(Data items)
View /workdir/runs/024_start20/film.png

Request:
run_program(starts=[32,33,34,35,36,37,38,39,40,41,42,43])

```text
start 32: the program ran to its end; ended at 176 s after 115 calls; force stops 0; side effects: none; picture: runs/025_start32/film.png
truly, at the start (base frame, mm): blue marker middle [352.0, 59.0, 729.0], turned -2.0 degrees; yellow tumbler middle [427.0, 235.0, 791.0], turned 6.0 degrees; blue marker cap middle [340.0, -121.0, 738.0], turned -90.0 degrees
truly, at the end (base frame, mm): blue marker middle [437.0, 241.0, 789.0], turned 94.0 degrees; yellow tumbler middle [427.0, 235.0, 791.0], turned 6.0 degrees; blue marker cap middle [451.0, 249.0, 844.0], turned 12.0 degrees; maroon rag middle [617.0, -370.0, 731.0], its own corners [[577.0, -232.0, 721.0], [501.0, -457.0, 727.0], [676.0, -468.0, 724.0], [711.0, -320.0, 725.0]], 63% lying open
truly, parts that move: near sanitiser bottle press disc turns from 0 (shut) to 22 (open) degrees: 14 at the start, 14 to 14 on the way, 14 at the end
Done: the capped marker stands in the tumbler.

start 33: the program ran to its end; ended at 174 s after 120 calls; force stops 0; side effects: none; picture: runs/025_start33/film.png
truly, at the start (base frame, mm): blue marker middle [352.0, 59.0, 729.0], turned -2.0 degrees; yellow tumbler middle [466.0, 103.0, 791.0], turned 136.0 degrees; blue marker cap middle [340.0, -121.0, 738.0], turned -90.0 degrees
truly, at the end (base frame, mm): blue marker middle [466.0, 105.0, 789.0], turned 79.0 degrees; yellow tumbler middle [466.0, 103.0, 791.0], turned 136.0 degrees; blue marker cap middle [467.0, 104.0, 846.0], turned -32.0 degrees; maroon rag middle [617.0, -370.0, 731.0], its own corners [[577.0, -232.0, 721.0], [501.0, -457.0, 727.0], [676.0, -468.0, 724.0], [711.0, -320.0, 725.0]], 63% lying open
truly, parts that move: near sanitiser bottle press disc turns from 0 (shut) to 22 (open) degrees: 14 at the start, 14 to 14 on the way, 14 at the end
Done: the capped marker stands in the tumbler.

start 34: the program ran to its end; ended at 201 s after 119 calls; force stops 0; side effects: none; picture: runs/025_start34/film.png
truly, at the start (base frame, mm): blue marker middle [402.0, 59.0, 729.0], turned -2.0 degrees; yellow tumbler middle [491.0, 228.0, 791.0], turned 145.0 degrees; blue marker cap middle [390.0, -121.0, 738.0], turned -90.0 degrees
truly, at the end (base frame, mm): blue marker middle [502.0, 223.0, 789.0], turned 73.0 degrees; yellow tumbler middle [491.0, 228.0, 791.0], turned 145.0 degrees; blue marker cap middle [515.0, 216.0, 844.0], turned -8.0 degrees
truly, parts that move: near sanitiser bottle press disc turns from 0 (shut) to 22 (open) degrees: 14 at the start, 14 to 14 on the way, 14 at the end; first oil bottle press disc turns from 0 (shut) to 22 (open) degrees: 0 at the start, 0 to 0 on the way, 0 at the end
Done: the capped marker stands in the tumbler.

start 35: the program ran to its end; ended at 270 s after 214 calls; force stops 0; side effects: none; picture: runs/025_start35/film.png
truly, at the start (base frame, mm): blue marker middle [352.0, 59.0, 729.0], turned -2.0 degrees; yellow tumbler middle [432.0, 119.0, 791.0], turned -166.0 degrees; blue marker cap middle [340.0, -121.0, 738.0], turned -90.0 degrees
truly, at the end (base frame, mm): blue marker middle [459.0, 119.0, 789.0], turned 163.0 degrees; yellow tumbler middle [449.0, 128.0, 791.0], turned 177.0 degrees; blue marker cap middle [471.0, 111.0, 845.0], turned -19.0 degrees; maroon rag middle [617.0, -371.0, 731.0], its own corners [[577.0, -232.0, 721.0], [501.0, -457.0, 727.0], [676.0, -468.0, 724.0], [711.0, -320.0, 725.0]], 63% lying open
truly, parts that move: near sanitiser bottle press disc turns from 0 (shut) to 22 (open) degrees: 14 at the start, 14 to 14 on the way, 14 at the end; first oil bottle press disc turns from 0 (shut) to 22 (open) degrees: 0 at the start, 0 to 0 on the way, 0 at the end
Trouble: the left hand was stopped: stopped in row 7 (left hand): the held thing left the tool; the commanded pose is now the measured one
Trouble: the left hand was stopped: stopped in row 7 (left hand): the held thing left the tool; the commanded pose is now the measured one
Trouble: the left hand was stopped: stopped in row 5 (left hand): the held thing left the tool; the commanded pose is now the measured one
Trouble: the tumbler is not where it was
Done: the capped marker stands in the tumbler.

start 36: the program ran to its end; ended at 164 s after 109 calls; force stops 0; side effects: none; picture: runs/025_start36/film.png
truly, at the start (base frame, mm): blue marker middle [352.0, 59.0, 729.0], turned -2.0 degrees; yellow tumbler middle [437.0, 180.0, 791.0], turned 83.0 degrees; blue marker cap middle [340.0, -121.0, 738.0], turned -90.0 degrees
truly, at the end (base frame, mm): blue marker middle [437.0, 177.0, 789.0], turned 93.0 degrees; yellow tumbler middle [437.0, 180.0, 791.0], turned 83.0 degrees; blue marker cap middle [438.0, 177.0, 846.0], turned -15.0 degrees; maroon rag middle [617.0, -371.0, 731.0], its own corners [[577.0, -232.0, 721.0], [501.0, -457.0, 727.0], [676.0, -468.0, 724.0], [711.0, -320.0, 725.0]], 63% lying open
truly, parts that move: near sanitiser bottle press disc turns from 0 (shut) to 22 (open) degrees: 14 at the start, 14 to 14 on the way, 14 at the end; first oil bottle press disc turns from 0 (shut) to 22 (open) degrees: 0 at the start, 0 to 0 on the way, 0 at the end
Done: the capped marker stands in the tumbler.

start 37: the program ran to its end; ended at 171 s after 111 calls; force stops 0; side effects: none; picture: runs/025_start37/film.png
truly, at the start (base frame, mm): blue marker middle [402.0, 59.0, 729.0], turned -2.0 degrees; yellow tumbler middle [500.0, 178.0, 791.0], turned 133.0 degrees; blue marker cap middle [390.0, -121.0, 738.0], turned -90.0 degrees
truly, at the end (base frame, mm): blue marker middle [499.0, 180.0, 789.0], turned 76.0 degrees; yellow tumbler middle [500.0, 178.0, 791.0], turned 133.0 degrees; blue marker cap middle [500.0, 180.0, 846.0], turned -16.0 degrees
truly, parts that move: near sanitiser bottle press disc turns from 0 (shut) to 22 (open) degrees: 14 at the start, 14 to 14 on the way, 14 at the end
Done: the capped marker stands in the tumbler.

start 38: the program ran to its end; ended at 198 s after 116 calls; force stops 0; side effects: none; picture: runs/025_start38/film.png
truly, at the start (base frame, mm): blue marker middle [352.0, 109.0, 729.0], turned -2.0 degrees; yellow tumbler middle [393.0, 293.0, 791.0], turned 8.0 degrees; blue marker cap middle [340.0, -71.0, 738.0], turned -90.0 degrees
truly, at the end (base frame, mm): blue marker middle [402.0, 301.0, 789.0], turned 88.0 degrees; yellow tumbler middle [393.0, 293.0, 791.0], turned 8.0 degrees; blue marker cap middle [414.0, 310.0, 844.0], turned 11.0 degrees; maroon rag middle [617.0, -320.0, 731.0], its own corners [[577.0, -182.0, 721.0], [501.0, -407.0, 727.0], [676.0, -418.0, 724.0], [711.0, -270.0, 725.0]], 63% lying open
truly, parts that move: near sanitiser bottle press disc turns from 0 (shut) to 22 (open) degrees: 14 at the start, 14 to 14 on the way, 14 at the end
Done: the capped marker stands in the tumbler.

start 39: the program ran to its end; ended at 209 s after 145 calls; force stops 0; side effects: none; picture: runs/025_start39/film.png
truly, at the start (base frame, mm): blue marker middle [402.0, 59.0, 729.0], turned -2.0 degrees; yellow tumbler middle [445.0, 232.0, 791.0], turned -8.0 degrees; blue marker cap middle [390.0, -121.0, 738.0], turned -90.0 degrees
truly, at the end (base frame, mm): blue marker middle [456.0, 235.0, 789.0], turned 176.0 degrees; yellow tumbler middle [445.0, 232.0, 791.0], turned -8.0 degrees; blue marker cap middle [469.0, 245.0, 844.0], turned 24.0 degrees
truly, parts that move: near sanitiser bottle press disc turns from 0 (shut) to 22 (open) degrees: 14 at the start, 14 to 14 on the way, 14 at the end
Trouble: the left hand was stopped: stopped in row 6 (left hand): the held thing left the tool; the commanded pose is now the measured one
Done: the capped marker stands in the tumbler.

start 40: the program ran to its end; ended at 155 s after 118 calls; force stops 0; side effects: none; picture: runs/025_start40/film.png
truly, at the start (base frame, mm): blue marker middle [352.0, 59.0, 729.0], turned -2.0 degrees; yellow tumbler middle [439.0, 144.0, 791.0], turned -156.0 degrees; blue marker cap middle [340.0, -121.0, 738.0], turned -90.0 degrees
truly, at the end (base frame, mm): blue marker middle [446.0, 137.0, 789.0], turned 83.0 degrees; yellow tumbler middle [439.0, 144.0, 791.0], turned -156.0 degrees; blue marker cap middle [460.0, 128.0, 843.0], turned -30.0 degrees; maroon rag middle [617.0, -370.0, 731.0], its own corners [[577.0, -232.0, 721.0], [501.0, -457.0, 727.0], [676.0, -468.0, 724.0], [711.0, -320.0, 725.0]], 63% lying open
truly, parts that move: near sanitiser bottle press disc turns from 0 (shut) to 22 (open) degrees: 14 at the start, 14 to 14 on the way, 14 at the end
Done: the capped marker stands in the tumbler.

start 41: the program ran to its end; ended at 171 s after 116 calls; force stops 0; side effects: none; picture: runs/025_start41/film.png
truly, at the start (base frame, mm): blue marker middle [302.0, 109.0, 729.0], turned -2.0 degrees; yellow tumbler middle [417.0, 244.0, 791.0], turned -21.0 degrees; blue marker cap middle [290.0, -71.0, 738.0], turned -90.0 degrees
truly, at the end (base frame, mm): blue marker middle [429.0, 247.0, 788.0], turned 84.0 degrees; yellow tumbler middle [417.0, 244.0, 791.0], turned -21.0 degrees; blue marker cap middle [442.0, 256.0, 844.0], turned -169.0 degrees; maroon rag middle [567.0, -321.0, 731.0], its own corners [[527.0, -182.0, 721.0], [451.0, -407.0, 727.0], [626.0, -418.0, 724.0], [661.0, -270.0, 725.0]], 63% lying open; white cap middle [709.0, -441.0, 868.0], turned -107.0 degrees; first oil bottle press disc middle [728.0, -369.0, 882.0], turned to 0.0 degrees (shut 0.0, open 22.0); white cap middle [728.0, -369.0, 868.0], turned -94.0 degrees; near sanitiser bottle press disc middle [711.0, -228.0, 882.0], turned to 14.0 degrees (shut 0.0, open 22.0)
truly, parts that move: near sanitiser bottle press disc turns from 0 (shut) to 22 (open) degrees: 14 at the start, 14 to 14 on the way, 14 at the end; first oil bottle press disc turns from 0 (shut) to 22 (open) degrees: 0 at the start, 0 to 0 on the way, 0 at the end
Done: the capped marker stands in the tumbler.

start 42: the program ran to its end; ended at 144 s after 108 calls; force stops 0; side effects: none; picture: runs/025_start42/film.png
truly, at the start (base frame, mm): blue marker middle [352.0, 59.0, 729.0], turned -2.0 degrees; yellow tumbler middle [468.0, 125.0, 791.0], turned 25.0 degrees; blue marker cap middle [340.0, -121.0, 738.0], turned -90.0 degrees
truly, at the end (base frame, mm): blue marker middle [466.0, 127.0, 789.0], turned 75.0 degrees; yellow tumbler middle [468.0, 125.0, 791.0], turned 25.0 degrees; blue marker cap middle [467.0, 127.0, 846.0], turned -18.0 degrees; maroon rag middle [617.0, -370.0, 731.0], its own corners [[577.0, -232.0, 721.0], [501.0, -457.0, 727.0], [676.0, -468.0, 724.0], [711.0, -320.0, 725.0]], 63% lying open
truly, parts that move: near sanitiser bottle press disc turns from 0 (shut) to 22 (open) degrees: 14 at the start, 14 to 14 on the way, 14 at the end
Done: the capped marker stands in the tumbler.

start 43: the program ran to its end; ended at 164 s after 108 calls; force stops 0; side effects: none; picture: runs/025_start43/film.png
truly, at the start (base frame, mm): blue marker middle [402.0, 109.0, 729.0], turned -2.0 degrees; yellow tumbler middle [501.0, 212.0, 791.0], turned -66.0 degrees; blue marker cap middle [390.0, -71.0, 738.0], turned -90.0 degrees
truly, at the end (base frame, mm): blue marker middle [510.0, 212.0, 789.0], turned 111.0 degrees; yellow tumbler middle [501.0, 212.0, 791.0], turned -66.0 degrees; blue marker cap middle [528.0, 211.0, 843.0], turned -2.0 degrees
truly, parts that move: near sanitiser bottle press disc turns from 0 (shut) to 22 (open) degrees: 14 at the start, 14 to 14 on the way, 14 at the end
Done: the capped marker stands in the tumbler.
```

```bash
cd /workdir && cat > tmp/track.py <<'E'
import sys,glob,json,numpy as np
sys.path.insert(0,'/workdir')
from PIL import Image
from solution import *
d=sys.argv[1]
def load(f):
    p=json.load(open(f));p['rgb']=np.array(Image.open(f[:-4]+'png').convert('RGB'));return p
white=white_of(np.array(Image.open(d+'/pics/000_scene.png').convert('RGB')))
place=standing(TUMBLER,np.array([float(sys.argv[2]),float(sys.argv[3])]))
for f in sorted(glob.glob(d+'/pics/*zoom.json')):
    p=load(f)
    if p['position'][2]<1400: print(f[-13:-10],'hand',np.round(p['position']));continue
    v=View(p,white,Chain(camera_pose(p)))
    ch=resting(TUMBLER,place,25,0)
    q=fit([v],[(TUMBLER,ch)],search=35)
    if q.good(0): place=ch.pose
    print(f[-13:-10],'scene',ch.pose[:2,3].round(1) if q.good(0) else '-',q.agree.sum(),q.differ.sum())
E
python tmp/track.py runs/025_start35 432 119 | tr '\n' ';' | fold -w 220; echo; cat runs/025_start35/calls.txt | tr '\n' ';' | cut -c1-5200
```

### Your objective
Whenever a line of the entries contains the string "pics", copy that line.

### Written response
white=white_of(np.array(Image.open(d+'/pics/000_scene.png').convert('RGB')))
for f in sorted(glob.glob(d+'/pics/*zoom.json')):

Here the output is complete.